Frequently he had to rest from the effort of breathing. During one of these pauses, to Steinmetz’s astonishment, Joseph himself appeared at the bedroom door, holding a finger to his lips.

“What’s the secret?” Proteus whispered. His friend leaned in close to say they had to slip away from the house, just for an hour.

Nobody knows.
Joseph silently mouthed the words.

Steinmetz understood that they had to avoid being seen by any of the Hayden household, who would surely try to stop them. And for good reason. How would he find even a fraction of the energy required to make it all the way down a flight of stairs, much less into the chill of a late fall afternoon, and not to mention wherever Joseph planned for the fugitives to go.

“I’ll carry you,” Joseph said. And lifted Proteus into his arms.

He might have been dreaming. Wrapped in a quilt warm as fur, Steinmetz allowed himself to be cradled while Joseph serenely walked them away from the house and along the wooded path. Half dozing, he occasionally looked up to observe leaves drifting toward the ground in shafts of filtered sunlight. There was a timeless hush surrounding them, a hesitation between the warning frost and the first snow. Joseph’s stride was even-paced, limber-jointed, and smooth; there was no sense of burden but merely a determined momentum. The river wasn’t far now, and the canoe was waiting.

Lighter than ever, once again easily mistaken for a child, Proteus floated on water the way amber floated. The geode whose beauty was hidden until split open. The two-row wampum belt, flowing in both directions; the exchange between spirit and flint. Always echoing and repeating: lightning-shaped and fox-shaped, mirror-splintered and time-bent.
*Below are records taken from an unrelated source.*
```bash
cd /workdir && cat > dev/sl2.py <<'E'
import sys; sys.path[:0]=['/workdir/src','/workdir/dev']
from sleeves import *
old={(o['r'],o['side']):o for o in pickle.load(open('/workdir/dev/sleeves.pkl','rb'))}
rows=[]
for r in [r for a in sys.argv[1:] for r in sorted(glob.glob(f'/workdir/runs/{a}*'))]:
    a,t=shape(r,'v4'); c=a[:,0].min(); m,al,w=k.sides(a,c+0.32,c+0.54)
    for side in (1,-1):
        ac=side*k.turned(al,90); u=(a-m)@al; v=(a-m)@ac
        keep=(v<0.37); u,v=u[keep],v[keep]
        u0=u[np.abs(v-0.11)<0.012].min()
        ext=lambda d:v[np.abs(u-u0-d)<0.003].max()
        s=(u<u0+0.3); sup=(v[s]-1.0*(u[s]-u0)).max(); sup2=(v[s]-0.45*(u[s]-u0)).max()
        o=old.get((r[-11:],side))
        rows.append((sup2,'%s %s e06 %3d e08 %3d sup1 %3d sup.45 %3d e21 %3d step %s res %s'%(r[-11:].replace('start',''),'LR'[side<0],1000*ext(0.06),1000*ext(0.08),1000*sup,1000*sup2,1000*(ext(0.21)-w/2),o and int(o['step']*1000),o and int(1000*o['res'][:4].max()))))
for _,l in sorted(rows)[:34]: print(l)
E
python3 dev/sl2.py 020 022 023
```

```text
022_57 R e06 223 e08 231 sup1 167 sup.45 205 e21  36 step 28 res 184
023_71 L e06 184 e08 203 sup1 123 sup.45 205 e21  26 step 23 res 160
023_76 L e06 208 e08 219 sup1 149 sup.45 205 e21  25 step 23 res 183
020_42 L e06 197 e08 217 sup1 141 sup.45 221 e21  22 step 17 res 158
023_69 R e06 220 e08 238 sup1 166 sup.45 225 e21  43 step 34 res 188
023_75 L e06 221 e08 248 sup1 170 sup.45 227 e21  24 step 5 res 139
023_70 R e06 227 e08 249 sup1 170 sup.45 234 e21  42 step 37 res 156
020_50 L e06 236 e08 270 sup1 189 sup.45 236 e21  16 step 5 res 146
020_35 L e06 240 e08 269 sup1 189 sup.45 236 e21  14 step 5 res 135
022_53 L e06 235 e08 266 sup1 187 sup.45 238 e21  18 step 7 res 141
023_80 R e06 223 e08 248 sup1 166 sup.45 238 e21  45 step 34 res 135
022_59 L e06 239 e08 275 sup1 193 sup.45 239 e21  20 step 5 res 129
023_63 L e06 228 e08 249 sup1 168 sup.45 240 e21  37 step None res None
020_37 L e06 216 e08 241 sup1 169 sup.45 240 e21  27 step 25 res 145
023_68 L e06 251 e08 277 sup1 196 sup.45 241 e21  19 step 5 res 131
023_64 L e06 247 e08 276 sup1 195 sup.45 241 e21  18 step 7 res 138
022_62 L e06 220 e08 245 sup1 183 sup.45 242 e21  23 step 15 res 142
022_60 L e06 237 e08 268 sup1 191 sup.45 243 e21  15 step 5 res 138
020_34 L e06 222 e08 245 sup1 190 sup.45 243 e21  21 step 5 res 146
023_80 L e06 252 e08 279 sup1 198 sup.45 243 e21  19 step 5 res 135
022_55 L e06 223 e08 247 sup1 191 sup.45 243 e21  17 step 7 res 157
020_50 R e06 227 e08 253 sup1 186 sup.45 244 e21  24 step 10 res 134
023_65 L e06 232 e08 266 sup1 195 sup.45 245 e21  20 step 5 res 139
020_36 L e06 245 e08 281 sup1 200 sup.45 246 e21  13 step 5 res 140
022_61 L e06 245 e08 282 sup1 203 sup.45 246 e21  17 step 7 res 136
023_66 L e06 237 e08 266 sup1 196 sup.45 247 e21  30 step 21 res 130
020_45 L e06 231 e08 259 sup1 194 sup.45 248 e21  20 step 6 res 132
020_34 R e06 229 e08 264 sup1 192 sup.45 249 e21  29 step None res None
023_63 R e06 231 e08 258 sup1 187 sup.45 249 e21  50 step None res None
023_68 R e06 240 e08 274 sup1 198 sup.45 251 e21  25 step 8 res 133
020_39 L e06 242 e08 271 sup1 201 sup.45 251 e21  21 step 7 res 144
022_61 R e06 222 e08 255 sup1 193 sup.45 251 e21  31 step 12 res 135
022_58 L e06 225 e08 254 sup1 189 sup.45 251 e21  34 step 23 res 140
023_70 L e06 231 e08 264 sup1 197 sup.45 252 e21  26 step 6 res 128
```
Joseph guided the canoe by walking beside it, thigh-deep, tracing the shoreline. No need to go far—just beyond the reeds so Steinmetz,
as if alone, could lean back and gaze at the sky, spot an eagle’s distant pinpoint. A farewell view from the water, looking up to the sweet sanctuary of Camp Mohawk.

“Grandfather. Thunder Chief, Hinon,” Joseph said softly.

The light was leaving so fast. Joseph pulled the canoe back to its resting place on the slope and lifted his friend into his arms again to carry him home.

T
HE CASSETTE TAPE
Sophie received from Martin was so richly layered with sound she could close her eyes and feel they were together in the same room. She sensed how close the walls were, and she could hear which floorboards creaked along with the scrape of a chair pushed back from the table. She heard him fill a glass of water from the tap, and even his inhalations were audible before he spoke. In her mind’s eye he was carrying the microphone as though it were a long-stemmed rose. Or a branch of berries.